Carnaval 2013


Mais um carnaval. De novo da “família”, felizmente sem maiores incidentes e, também sem resposta para algumas indagações sobre esta festa mutante. No tempo, os eventos predominantes foram trocando de lugar com outros. Os bailes do Clube de Xadrez, Sociedade, Country , das Bandas e das Fábricas perderam o encanto e praticamente não acontecem mais. Os desfiles de Escolas de Samba, e Blocos são o ponto máximo atual, mas com pouca organização, atrasos e acusações contra o julgamento.

Os Blocos que saem fora do desfile oficial são uma nova tendência crescente, principalmente no Rio de Janeiro, que tende a se irradiar para outros municípios. O “Bloco dos 9 aos 90” é um sucesso, que se fosse apoiado pelo arrastão de um trio elétrico certamente seria a nova grande atração do carnaval friburguense.

A juventude carioca é o motor do novo carnaval de rua, que trocou as viagens para as praias, com certa influência também do temor do bafômetro implacável da lei seca. Os jovens friburguenses e visitantes atraídos por esta nova forma poderiam melhorar o balanço do carnaval, hoje negativo, que registra mais saída de friburguenses do que chegada de visitantes ao município. Certamente haveria mais gente querendo “se cansar” do que descansar!

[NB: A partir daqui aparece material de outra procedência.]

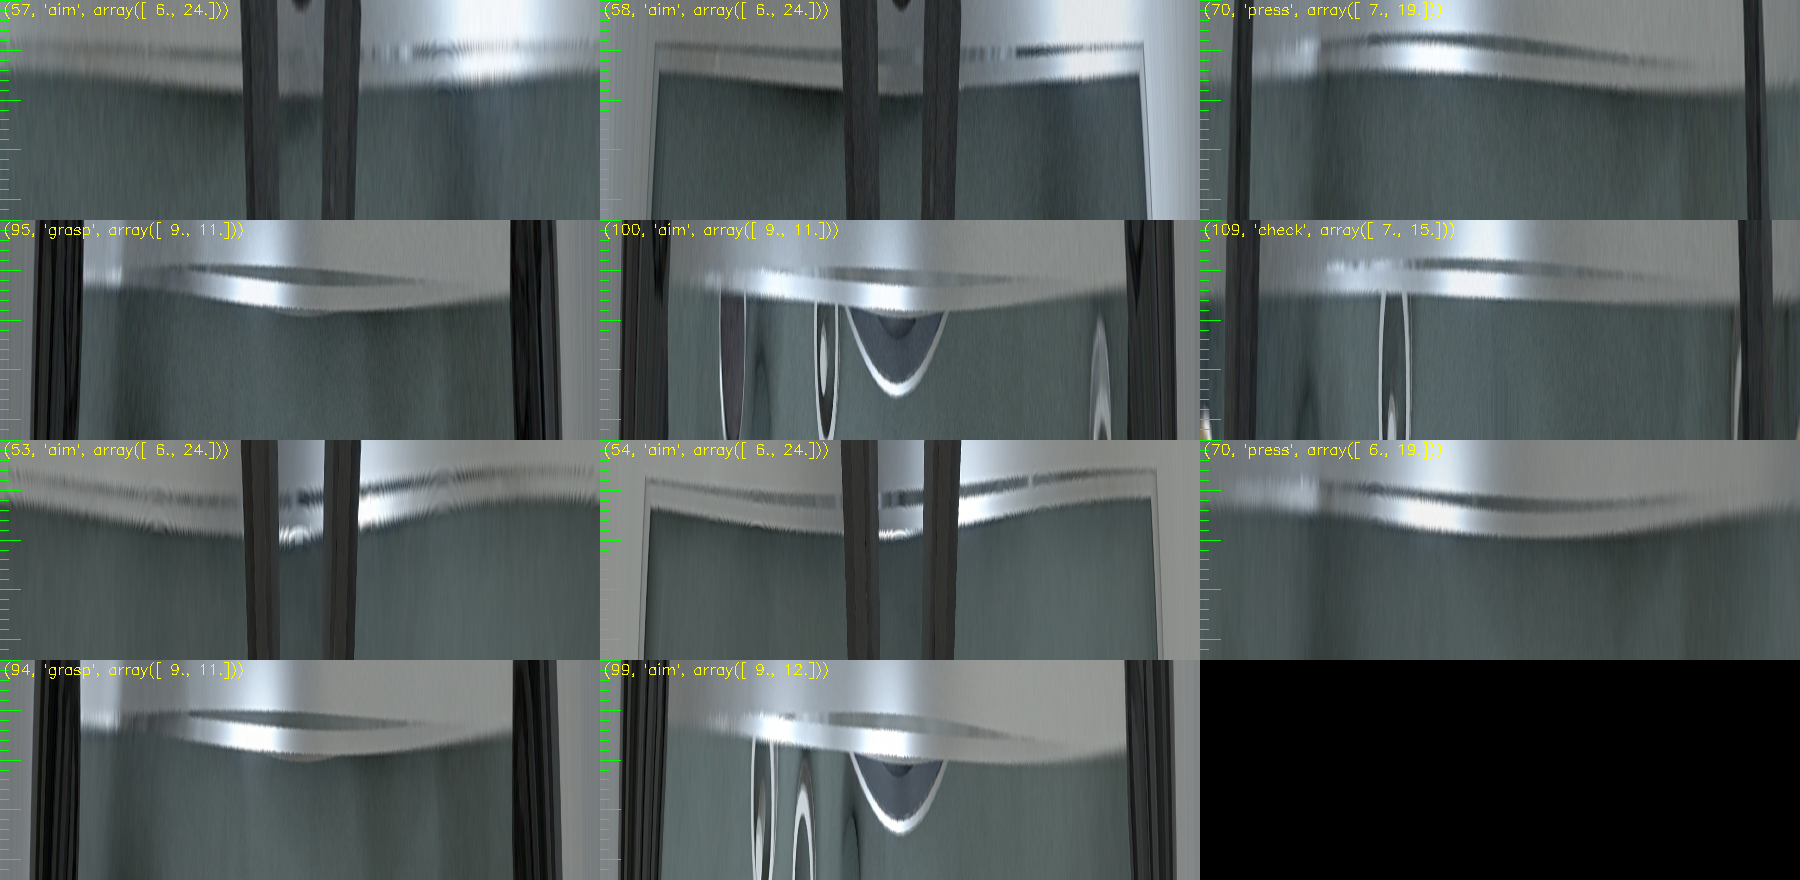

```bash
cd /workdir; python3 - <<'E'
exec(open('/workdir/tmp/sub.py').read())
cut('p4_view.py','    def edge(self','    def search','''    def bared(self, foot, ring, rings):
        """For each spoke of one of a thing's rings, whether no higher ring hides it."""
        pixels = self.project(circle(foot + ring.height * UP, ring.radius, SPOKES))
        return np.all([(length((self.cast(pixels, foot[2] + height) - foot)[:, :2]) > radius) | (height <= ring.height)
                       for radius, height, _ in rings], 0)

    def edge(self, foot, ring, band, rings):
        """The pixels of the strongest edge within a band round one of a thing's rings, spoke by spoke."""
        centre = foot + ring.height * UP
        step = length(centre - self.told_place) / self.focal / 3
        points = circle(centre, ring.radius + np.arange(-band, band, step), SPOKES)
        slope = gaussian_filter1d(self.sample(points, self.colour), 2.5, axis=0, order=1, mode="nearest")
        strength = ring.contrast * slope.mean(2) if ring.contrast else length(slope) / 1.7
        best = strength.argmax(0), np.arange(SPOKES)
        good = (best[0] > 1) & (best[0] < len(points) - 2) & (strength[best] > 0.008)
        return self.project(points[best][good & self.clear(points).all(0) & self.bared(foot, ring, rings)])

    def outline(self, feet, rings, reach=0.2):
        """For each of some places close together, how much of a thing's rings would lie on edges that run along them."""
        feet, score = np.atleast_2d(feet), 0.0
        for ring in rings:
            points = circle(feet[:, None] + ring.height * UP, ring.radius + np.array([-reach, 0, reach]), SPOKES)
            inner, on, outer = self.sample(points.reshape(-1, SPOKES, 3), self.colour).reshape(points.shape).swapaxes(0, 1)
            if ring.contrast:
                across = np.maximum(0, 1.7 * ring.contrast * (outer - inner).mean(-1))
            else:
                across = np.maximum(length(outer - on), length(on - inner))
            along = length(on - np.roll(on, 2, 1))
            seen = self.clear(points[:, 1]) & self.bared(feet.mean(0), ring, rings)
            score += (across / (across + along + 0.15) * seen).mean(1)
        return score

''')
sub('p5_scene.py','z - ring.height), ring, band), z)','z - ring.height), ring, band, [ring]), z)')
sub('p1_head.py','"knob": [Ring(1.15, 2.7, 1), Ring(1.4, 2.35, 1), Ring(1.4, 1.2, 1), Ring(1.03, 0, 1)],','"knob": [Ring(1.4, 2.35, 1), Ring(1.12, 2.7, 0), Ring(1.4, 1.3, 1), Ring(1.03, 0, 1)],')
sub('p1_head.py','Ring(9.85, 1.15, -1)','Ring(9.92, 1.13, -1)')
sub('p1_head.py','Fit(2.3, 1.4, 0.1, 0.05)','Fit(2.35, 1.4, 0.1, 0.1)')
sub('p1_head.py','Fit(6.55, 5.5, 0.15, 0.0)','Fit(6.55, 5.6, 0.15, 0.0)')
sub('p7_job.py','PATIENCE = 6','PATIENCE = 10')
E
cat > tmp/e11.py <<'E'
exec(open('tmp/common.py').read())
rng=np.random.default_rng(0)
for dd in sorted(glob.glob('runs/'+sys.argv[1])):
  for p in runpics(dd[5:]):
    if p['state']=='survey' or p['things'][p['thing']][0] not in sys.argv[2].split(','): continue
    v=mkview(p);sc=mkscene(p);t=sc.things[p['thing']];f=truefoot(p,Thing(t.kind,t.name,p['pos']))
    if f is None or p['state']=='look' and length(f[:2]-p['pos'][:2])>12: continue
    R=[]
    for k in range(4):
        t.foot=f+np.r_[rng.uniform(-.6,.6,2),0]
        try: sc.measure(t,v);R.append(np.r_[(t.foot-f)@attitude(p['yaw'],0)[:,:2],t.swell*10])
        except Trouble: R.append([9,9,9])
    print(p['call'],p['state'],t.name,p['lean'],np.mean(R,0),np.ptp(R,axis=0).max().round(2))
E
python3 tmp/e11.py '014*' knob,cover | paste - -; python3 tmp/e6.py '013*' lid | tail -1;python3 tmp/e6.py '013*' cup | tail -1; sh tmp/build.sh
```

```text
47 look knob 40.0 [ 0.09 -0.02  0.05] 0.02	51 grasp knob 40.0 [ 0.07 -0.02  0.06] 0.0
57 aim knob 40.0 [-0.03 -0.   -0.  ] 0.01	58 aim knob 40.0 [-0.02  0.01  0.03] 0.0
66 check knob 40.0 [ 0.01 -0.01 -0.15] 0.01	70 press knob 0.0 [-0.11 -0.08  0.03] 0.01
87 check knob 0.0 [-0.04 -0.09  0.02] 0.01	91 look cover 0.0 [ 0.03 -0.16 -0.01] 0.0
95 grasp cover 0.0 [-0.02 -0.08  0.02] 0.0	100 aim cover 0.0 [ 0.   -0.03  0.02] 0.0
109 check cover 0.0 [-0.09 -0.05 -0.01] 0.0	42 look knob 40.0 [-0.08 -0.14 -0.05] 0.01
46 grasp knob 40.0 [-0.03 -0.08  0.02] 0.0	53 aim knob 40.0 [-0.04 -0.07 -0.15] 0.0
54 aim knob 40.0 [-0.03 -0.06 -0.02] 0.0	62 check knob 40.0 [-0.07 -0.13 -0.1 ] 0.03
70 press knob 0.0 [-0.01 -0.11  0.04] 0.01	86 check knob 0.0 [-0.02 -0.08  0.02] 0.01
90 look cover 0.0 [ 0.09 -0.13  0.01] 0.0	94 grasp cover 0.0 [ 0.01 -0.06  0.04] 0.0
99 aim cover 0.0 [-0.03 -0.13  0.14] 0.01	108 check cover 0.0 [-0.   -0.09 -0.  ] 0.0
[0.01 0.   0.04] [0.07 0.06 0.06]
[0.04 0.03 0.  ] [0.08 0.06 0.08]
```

A nova moda carioca e, entretanto, não está imune a críticas. Artigo primoroso do colunista Joaquim Ferreira dos Santos, publicado no O Globo do dia 15/02, focaliza a falta de novas músicas carnavalescas no Rio: uma cidade que rende 99% do cancioneiro nacional não consegue mais colocar na boca dos foliões um refrão que junte os estranhos no meio da rua e os faça, pela música, saudar a paixão pela grande festa.Mais adiante indaga: Por que músicas antigas se a festa foi renovada? Por que não música com menos de 30 anos no carnaval do Rio? ... Mas o que quer cantar o jovem que está redescobrindo o carnaval com o mesmo repertório que cantavam seus país.E conclui de forma ácida: Foi bonita a festa, pá, mas me incomoda ver a multidão de jovens caminhando nas ruas, atracados em silêncio com suas latinhas de cerveja, sem uma música na boca.

Se a nova onda carioca chegar aqui, não haverá mais dúvida sobre qual o local para o principal palco do carnaval friburguense. Já as observações do colunista seguramente também se aplicarão ao nosso burgo.